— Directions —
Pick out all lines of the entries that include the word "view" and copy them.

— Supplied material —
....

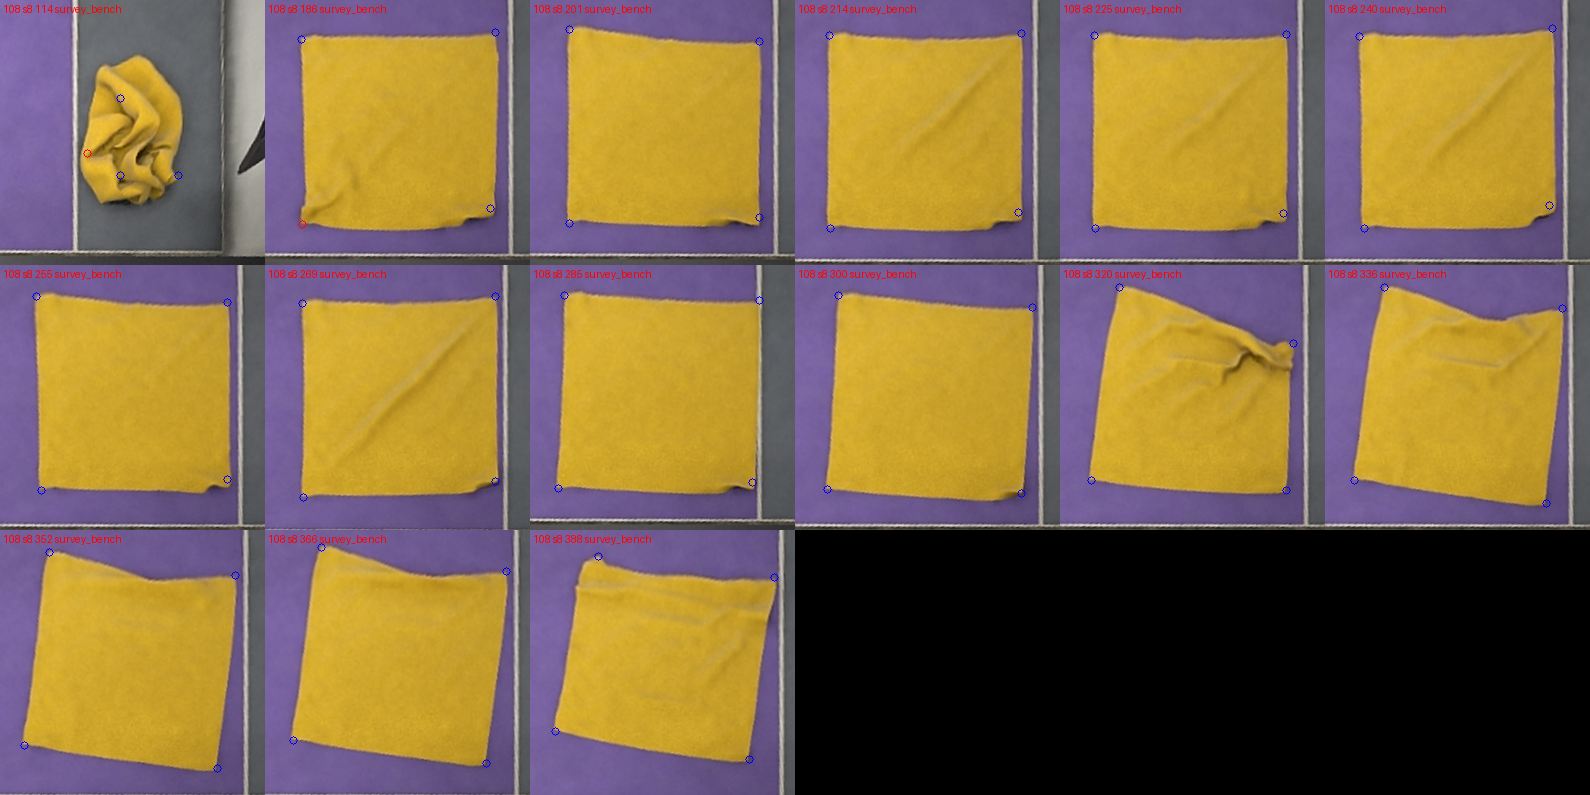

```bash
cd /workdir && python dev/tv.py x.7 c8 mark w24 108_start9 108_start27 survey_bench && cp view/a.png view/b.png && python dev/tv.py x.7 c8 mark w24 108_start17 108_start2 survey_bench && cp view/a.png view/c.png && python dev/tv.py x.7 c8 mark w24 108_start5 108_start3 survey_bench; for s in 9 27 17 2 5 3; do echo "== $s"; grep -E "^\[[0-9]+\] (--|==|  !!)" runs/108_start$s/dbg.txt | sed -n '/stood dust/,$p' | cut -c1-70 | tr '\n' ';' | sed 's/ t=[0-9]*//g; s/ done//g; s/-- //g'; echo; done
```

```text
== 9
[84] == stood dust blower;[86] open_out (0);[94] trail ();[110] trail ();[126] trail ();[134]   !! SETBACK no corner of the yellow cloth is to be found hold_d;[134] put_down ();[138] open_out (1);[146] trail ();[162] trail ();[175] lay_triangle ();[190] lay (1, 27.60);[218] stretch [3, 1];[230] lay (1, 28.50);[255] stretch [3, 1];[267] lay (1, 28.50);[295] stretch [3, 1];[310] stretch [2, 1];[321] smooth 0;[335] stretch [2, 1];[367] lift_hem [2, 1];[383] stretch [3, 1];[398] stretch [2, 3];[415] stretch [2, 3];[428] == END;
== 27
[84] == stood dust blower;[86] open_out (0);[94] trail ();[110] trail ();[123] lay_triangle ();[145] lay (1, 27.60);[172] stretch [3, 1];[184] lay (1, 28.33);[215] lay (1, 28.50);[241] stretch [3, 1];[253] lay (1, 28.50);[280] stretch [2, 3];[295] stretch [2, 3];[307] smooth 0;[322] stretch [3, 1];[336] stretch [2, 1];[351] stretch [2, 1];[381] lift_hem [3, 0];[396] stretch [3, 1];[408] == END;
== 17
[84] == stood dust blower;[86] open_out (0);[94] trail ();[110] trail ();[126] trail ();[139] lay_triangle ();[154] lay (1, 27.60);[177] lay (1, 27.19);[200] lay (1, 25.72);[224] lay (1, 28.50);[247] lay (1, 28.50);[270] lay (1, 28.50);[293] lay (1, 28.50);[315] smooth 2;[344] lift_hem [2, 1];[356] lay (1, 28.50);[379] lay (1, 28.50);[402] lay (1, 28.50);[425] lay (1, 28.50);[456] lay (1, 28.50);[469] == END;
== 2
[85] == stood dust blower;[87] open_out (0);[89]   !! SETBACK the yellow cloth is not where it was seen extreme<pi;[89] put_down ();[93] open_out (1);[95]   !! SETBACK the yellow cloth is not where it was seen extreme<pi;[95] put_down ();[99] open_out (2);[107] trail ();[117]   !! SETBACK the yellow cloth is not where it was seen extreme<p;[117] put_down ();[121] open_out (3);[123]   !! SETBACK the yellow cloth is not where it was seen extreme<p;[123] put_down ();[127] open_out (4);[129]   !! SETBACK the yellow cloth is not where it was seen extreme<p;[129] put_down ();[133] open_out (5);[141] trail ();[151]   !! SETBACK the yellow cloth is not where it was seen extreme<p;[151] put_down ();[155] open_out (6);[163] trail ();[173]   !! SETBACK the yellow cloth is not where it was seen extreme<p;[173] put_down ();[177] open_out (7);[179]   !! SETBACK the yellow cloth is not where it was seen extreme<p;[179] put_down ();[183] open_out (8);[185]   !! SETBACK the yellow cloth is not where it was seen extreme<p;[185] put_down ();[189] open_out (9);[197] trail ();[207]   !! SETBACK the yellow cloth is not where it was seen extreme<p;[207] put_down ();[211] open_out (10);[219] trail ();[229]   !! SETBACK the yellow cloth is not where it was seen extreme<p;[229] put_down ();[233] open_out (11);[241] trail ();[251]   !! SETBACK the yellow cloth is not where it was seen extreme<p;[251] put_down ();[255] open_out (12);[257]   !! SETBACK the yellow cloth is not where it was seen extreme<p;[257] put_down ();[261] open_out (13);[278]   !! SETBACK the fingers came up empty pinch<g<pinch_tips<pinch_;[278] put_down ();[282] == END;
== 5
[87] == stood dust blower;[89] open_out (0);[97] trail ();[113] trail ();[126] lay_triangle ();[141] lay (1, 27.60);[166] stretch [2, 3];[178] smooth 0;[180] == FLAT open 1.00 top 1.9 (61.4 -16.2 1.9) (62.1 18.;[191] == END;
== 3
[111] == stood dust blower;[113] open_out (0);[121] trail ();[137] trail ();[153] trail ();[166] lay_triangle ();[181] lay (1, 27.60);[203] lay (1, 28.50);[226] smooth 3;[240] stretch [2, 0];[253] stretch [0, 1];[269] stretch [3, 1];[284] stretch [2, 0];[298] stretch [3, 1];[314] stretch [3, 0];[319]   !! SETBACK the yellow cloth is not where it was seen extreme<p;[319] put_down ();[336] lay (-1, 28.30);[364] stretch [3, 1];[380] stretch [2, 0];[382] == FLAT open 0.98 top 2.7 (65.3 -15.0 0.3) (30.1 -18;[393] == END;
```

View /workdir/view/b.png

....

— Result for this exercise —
cd /workdir && python dev/tv.py x.7 c8 mark w24 108_start9 108_start27 survey_bench && cp view/a.png view/b.png && python dev/tv.py x.7 c8 mark w24 108_start17 108_start2 survey_bench && cp view/a.png view/c.png && python dev/tv.py x.7 c8 mark w24 108_start5 108_start3 survey_bench; for s in 9 27 17 2 5 3; do echo "== $s"; grep -E "^\[[0-9]+\] (--|==|  !!)" runs/108_start$s/dbg.txt | sed -n '/stood dust/,$p' | cut -c1-70 | tr '\n' ';' | sed 's/ t=[0-9]*//g; s/ done//g; s/-- //g'; echo; done
View /workdir/view/b.png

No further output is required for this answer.